Она снова моргнула, чуть изменила позу в кресле и посмотрела на меня иным, уже острым и ясным взглядом. Связующая нить оборвалась.
— Думаю, на сегодня достаточно. Вы можете идти.
КОРОБКА ЖИЗНЕЙ
Начиная с истории об Эстер, я втянулась в прежний ритм работы. По утрам я слушала рассказы мисс Винтер, все реже делая пометки в блокноте, а потом в своей комнате, вооружившись двенадцатью карандашами и верной точилкой, по памяти записывала все услышанное. Переходя с кончика карандаша на бумагу, слова начинали звучать во мне голосом мисс Винтер; позднее, вслух перечитывая написанное, я чувствовала, как мое лицо невольно воспроизводит ее мимику. Моя левая рука опускалась и поднималась в унисон с ее выразительными жестами, тогда как моя правая недвижно лежала на колене, подобно ее искалеченной кисти. Мое сознание превращало слова в живые картинки. Эстер, чистая и аккуратная, представала в ореоле серебристого света, который все разрастался, захватывая сначала ее комнату, а затем и весь дом вместе с его обитателями. Миссиз превращалась из полуслепой старой развалины в женщину с ясным и внимательным взглядом. Эммелина под влиянием сверкающей ауры Эстер трансформировалась из грязной, вечно голодной бродяжки в милую и ласковую девочку-пышечку. Исходящее от Эстер сияние достигало даже фигурного сада, где оно пробуждало и гнало в рост молодые побеги на Изувеченных самшитовых кустах. Был там, конечно, и Чарли, блуждавший во тьме за пределами светлого круга, слышимый, но невидимый. Упрямый садовник Джон-копун также находился на периферии света, не желая выходить под его лучи. И еще там была Аделина, девочка с таинственной и темной душой.
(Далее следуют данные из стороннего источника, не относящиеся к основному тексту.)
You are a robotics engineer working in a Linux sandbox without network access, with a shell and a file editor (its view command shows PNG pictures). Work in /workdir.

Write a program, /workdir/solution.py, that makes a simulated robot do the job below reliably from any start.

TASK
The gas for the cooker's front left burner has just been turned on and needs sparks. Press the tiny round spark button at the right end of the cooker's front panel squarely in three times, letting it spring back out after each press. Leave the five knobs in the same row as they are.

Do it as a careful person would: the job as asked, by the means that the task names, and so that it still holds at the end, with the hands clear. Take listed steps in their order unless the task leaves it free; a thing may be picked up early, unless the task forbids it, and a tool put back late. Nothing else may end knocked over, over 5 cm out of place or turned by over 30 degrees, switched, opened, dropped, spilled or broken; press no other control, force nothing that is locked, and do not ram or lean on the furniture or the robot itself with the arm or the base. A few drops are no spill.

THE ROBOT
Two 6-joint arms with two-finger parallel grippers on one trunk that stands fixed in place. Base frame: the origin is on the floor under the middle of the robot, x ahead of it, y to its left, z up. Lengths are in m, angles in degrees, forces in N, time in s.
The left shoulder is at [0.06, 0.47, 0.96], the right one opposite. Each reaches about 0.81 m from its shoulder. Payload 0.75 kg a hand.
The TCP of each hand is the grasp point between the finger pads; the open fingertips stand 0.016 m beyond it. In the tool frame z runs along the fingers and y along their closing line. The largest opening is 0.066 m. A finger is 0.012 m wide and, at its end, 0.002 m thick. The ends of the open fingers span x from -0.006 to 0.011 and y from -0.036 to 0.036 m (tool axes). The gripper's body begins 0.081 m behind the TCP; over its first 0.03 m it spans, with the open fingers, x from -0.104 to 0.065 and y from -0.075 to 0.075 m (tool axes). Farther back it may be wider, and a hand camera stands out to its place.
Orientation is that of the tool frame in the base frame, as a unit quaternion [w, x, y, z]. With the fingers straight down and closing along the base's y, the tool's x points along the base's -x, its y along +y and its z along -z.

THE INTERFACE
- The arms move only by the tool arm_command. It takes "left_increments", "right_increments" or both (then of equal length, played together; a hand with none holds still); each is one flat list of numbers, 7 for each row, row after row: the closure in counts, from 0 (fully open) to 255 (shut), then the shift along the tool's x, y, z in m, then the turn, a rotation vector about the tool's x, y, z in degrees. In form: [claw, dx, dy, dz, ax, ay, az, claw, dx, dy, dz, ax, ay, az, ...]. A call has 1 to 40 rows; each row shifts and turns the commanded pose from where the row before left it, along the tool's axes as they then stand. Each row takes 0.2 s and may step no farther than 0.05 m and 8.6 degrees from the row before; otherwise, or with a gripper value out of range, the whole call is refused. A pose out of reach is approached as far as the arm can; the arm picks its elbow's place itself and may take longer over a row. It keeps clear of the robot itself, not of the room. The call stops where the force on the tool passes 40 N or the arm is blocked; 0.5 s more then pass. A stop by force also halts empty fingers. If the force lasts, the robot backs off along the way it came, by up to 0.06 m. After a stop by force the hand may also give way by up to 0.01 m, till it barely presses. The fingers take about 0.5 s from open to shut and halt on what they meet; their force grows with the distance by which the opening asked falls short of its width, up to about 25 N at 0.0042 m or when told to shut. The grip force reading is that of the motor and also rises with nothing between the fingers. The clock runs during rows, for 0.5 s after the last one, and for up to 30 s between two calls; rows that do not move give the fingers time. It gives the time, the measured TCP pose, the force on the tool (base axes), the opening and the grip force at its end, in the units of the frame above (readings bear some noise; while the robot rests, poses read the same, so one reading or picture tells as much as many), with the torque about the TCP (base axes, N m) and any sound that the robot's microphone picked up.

Еще ранее, работая над биографическими очерками, я завела «коробку жизней» — в ней хранились карточки с данными обо всех людях, имевших отношение к той или иной теме: имя, род занятий, даты жизни, места проживания и т. п. Иногда я могла вообразить, что таким образом доставляю радость покойникам. («Взгляни, — как будто говорили они друг другу, глядя на меня с той стороны зеркала, — она заносит нас в свои карточки! А ведь мы уже двести лет как в могиле!») Если же зеркало было затянуто мглой и я чувствовала себя заброшенной и одинокой по эту его сторону, карточки казались мне картонными надгробиями, холодными и безжизненными, а коробка, соответственно, олицетворяла собой кладбище. Круг действующих лиц в рассказах мисс Винтер был крайне узок, и это приводило меня в смятение всякий раз, когда я просматривала картотеку. Я получала только текст истории, но испытывала острую нехватку сведений о ее героях.